MarketsPREMIUM

JSE likely to maintain upbeat mood on Wednesday

Netflix’s buoyant results lifted the Nasdaq composite index and Asian markets took their cue from the US rally

Bourse course: After being the only player in SA’s stock exchange arena, the JSE has company. Picture: REUTERS
Bourse course: After being the only player in SA’s stock exchange arena, the JSE has company. Picture: REUTERS

Netflix cheered markets on Wednesday morning, rising 11% to $384.10 in Nasdaq’s after-hours trading after closing 4% higher on Tuesday.

The online movie service reporting it added 7-million subscribers in the September quarter helped the Nasdaq composite index rise 2.89%; Asian markets took their cue from the US rally.

Tokyo’s Topix index was up 1.43%, Singapore’s Straits Times index added 1.71% and Sydney’s ASX 200 index rose 1.16%.

BHP, however, was down 1.06% to A$33.54 and Tencent was down 0.5% to HK$281.40.

Following Pick n Pay’s results on Tuesday, the JSE’s focus remains on the retail sector on Wednesday, with interim results from pharmacy chain Dis-Chem and August’s retail figures from StatsSA at 1pm.

Dis-Chem has not issued a trading statement, as would be required if its earnings differed by more than 20% from the comparative period, but it did issue a sales update for the first four months of its financial year in July.

“The continuing increase in the fuel price along with the one percentage point increase in the VAT rate continues to put pressure on consumers, which was evident in our April and May retail sales,” CEO Ivan Saltzman said in the sales update. 

Dis-Chem said it expected interim earnings per share (EPS) for the six months to end-August to be between 8.1% and 13% higher than in the first half of its previous financial year.

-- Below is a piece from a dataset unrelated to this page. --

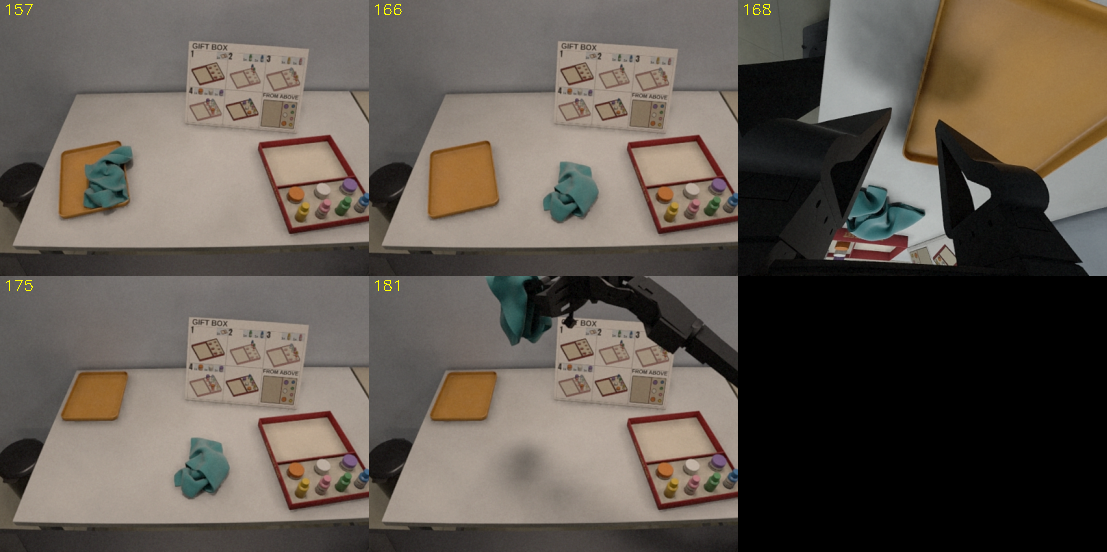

The group said earnings growth was expected to improve in the second half of its financial year as it benefited from the government set prices of medicines increasing.

Investec Bank economist Lara Hodes forecasts annual retail sales growth in August slowed to about 0.5% from July’s 1.3%.

Hodes said this was is in line with the Bureau of Economic Research’s third-quarter retail survey, which suggested that business conditions in the retail sector remained constrained.

“Specifically, muted sentiment levels, coupled with higher consumer and personal income taxes, lacklustre household credit extension and mounting fuel price pressure, continue to weigh on disposable income,” Hodes said.

SA’s struggling retail sector contributed to the country’s GDP shrinking in the first half of 2018. 

“The retail sales update for August will provide further indication of whether the weak momentum, experienced in the second quarter has filtered through into the third quarter of the year,” Hodes said.